1.4 Flag Large Transactions for Review

Your team's policy requires review of any journal entry over $10,000. Let's flag them automatically.

📋 Prompt Add a column called "Review Flag" that shows "REVIEW" if the Debit or Credit amount is greater than or equal to $10,000, and blank otherwise.

→ Click "Insert Column"

Now make it visual:

📋 Prompt Highlight all rows where the Review Flag column says "REVIEW" in light red.

Self-Check — Lab 1

Lab 2 — Budget vs. Actuals Variance Analysis

Analyze Budget Variances Like a Pro

⏱️ 15 minutes 🎯 Variance analysis & summarization 📄 Sheet: BudgetVsActuals

Why This Matters

Budget-vs-actuals variance analysis is the single most common finance reporting workflow. Every department head, every controller, every CFO sees a version of this report every month. The mechanics — calculating variances, flagging outliers, building summaries — are straightforward but time-consuming. Copilot handles the mechanics so you can focus on the story the numbers tell.

Time comparison

⏳ Manual: 45–60 minutes for formulas, formatting, summary, and chart ⚡ With Copilot: 10–15 minutes of prompting, reviewing, and refining

Open the Sheet

  1. In the same workbook (Finance-Copilot-Labs-1-3.xlsx), switch to the "BudgetVsActuals" sheet tab.
  2. Review the data: departments, accounts, and monthly budget/actual figures for January through March.

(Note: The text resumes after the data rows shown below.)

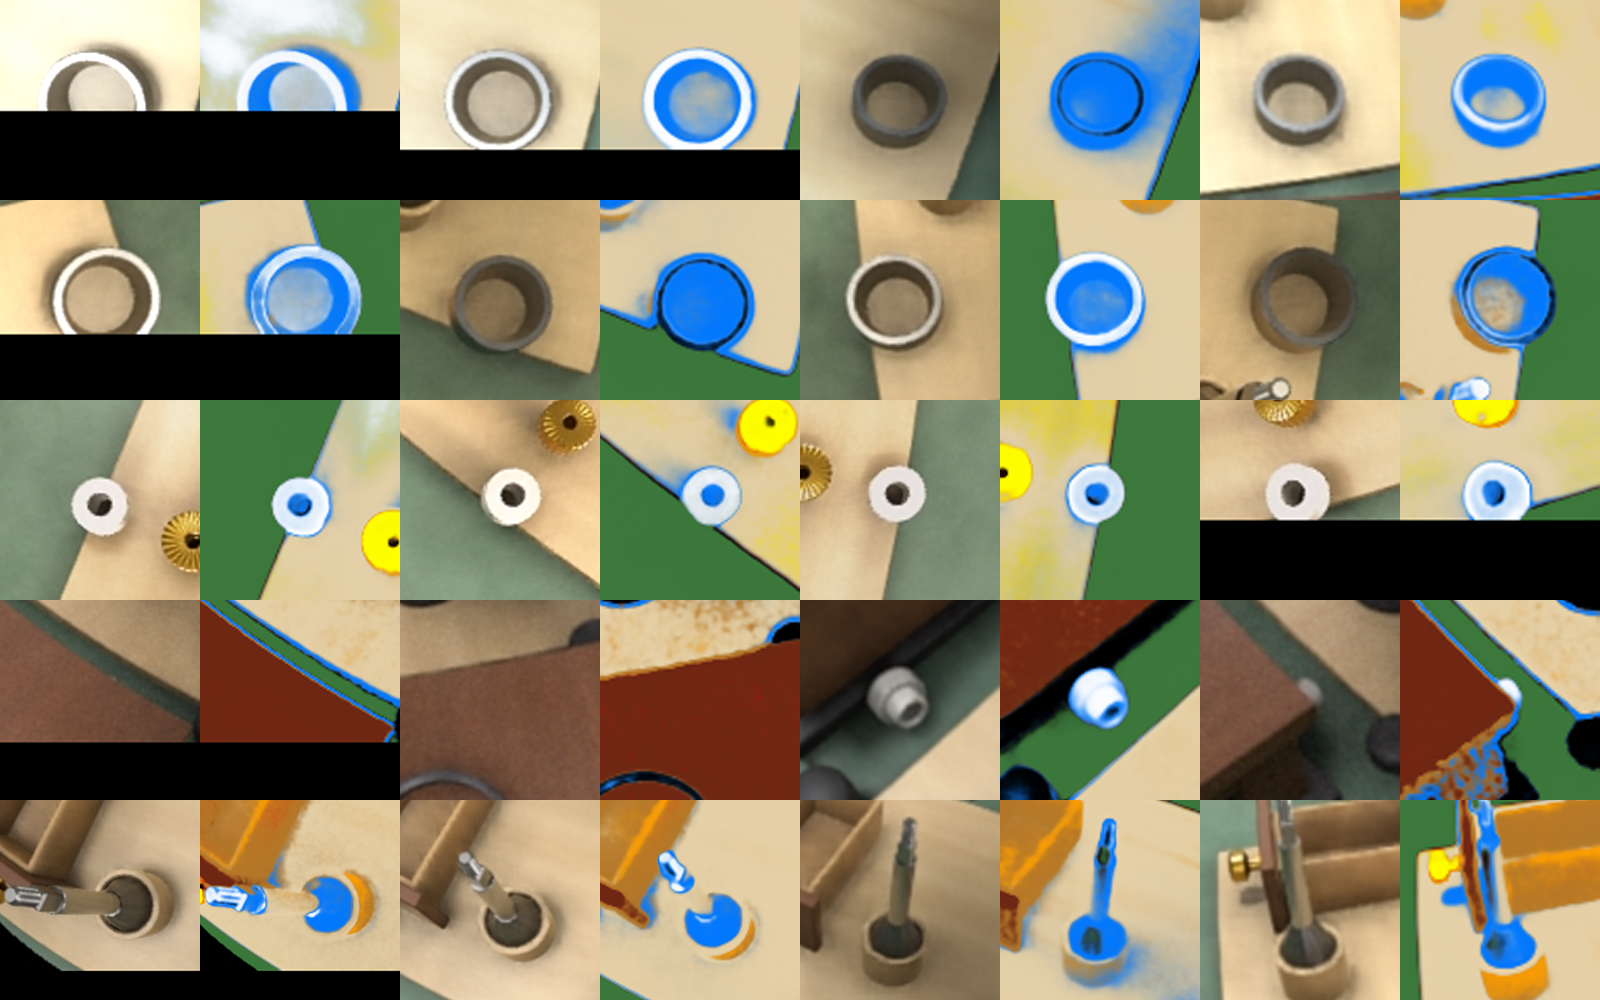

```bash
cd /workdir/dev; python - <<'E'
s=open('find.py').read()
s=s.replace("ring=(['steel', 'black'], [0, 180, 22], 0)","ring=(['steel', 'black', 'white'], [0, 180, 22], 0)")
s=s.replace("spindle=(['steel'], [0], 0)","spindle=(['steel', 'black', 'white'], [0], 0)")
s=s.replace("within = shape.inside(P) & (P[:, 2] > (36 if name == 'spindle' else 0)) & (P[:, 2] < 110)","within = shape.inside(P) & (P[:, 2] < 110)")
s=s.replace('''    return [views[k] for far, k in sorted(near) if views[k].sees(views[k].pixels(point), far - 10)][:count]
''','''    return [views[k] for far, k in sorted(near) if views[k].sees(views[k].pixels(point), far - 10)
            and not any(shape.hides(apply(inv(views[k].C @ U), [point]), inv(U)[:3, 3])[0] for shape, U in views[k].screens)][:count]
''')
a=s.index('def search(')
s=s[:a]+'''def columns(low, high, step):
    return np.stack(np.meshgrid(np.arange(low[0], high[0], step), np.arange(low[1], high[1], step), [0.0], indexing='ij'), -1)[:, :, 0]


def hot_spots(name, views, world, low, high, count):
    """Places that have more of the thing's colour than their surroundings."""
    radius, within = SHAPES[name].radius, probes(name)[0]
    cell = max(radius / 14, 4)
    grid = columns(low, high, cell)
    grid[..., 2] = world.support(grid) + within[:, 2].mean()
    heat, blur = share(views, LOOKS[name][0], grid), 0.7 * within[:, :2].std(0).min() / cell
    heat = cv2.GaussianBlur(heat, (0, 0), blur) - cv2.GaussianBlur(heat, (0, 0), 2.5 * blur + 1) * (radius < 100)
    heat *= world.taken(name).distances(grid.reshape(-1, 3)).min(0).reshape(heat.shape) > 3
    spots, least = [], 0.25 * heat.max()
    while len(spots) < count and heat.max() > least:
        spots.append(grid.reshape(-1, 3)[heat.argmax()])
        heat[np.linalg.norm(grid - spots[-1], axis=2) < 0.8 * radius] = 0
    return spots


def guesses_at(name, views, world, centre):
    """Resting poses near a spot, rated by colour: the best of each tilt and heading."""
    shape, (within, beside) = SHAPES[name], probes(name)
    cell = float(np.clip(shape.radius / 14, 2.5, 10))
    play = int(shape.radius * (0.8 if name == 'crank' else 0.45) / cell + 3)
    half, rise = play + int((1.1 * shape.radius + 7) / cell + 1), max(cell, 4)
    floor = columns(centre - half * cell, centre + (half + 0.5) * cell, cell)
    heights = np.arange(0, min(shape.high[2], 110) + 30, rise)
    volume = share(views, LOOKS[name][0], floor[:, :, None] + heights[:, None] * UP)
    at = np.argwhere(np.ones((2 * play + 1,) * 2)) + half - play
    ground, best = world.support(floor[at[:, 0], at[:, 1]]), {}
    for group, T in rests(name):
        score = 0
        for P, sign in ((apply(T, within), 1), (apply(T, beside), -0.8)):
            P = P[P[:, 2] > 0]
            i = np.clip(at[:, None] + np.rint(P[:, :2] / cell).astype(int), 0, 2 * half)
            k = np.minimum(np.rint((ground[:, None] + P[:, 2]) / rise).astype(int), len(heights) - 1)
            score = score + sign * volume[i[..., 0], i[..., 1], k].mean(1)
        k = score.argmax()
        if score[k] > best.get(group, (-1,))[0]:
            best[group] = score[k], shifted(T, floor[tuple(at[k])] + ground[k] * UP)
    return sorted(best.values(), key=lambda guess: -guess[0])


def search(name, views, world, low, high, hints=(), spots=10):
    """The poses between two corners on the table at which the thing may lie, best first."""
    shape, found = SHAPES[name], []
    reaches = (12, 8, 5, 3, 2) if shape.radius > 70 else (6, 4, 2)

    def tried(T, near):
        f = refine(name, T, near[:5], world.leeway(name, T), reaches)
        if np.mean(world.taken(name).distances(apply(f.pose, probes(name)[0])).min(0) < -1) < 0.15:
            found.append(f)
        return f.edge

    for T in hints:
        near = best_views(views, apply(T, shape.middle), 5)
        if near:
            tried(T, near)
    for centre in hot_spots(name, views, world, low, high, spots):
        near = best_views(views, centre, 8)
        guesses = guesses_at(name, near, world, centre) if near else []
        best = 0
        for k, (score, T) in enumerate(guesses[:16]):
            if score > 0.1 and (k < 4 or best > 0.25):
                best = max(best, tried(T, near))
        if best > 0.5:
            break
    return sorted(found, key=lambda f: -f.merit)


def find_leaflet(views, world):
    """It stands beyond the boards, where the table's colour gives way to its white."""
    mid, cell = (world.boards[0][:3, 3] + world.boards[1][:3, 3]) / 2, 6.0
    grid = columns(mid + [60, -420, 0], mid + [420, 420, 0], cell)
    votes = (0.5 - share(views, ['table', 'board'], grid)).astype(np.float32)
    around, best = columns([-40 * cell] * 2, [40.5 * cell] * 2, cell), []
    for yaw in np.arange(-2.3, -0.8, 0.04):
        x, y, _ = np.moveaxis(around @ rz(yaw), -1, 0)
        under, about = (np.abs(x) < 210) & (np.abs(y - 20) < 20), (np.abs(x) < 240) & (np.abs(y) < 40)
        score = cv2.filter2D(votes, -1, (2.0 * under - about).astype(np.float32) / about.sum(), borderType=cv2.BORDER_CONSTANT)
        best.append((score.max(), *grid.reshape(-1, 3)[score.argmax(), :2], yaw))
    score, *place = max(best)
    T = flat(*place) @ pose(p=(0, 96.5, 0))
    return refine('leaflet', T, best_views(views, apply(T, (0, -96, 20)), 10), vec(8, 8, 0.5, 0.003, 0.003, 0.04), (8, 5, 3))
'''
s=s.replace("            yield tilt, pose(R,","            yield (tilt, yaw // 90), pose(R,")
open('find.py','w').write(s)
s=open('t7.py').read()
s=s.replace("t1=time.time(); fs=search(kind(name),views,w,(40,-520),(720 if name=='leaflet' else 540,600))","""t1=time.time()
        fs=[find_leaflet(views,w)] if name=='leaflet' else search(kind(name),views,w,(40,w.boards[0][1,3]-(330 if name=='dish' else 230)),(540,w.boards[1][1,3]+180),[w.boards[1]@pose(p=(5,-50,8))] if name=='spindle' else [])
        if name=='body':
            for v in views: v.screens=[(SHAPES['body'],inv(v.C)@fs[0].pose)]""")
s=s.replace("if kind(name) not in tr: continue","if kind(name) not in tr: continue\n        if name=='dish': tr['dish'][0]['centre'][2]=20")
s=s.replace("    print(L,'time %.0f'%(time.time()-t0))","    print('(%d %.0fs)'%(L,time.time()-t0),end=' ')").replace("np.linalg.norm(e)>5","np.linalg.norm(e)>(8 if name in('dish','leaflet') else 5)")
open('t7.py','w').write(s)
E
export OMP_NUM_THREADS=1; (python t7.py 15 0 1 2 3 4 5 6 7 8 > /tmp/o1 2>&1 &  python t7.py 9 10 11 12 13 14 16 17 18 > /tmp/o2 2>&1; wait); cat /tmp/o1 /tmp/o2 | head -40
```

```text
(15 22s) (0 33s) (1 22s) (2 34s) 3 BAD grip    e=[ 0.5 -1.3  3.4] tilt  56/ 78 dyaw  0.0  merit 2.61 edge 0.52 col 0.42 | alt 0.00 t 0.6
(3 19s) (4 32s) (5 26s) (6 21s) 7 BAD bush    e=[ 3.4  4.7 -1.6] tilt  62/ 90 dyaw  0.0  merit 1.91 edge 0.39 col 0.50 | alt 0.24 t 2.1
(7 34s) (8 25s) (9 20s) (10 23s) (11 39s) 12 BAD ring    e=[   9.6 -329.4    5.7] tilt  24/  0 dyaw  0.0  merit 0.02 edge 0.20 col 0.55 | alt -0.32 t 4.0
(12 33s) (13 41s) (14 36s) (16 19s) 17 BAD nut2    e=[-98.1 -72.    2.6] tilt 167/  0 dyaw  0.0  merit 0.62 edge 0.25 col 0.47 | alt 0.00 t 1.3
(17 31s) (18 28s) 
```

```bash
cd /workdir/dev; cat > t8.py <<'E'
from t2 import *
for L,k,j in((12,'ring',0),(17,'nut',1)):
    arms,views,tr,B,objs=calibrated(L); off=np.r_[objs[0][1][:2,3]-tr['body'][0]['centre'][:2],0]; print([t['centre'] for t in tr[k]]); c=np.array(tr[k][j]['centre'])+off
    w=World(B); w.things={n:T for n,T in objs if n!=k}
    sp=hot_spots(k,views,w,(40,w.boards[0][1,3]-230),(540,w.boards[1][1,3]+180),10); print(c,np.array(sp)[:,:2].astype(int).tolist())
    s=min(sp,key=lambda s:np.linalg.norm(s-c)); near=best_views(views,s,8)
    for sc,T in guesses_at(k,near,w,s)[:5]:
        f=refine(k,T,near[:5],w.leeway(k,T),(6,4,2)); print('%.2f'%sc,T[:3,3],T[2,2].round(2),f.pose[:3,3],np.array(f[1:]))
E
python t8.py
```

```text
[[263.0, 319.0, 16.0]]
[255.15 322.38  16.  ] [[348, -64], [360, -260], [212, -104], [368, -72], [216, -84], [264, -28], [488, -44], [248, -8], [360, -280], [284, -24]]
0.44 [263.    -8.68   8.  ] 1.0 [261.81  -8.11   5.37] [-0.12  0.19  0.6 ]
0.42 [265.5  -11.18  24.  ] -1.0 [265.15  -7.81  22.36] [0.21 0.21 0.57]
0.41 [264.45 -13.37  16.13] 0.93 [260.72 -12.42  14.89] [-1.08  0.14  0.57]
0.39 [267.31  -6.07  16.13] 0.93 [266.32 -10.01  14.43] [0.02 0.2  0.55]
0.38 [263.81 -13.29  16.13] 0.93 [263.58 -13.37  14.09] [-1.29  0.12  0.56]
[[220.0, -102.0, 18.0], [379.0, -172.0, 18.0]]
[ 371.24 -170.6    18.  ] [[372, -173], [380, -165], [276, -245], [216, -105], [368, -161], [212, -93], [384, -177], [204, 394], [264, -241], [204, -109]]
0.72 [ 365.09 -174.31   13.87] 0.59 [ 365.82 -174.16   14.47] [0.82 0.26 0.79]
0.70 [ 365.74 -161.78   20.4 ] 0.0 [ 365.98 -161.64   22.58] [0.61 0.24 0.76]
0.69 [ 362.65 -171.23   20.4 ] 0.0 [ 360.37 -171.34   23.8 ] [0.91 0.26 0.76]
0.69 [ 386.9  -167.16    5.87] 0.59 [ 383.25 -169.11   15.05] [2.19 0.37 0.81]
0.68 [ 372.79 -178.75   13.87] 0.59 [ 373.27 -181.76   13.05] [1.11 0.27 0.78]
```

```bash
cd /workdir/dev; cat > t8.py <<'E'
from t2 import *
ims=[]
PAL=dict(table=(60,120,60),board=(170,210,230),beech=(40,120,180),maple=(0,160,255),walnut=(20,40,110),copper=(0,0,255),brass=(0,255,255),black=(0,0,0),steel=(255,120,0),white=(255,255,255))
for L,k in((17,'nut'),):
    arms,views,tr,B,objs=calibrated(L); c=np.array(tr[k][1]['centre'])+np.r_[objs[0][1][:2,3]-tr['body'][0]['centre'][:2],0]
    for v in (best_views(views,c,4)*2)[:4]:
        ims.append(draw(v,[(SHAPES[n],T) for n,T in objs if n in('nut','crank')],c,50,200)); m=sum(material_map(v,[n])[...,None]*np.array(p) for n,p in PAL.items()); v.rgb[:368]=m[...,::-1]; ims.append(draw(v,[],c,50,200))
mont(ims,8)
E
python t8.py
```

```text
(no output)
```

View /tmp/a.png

2.1 Calculate Q1 Variance Dollars and Percentages

First, let's add the core variance calculations.

📋 Prompt Add a column called "Q1 Variance $" that calculates Q1 Actual minus Q1 Budget. Then add another column called "Q1 Variance %" that calculates the variance as a percentage of budget.

→ Click "Insert Column" for each.

What to expect

  • Two new columns with variance calculations
  • Negative values indicate under-budget (favorable for expenses, unfavorable for revenue)
  • Percentages formatted as decimals (you may want to format as %)

2.2 Create a Department Summary

Roll up the detail into a leadership-ready department summary.

📋 Prompt Create a summary table showing total Q1 Budget, total Q1 Actual, total Q1 Variance $, and Q1 Variance % grouped by Department.

→ Click "Add to a new Data Sheet"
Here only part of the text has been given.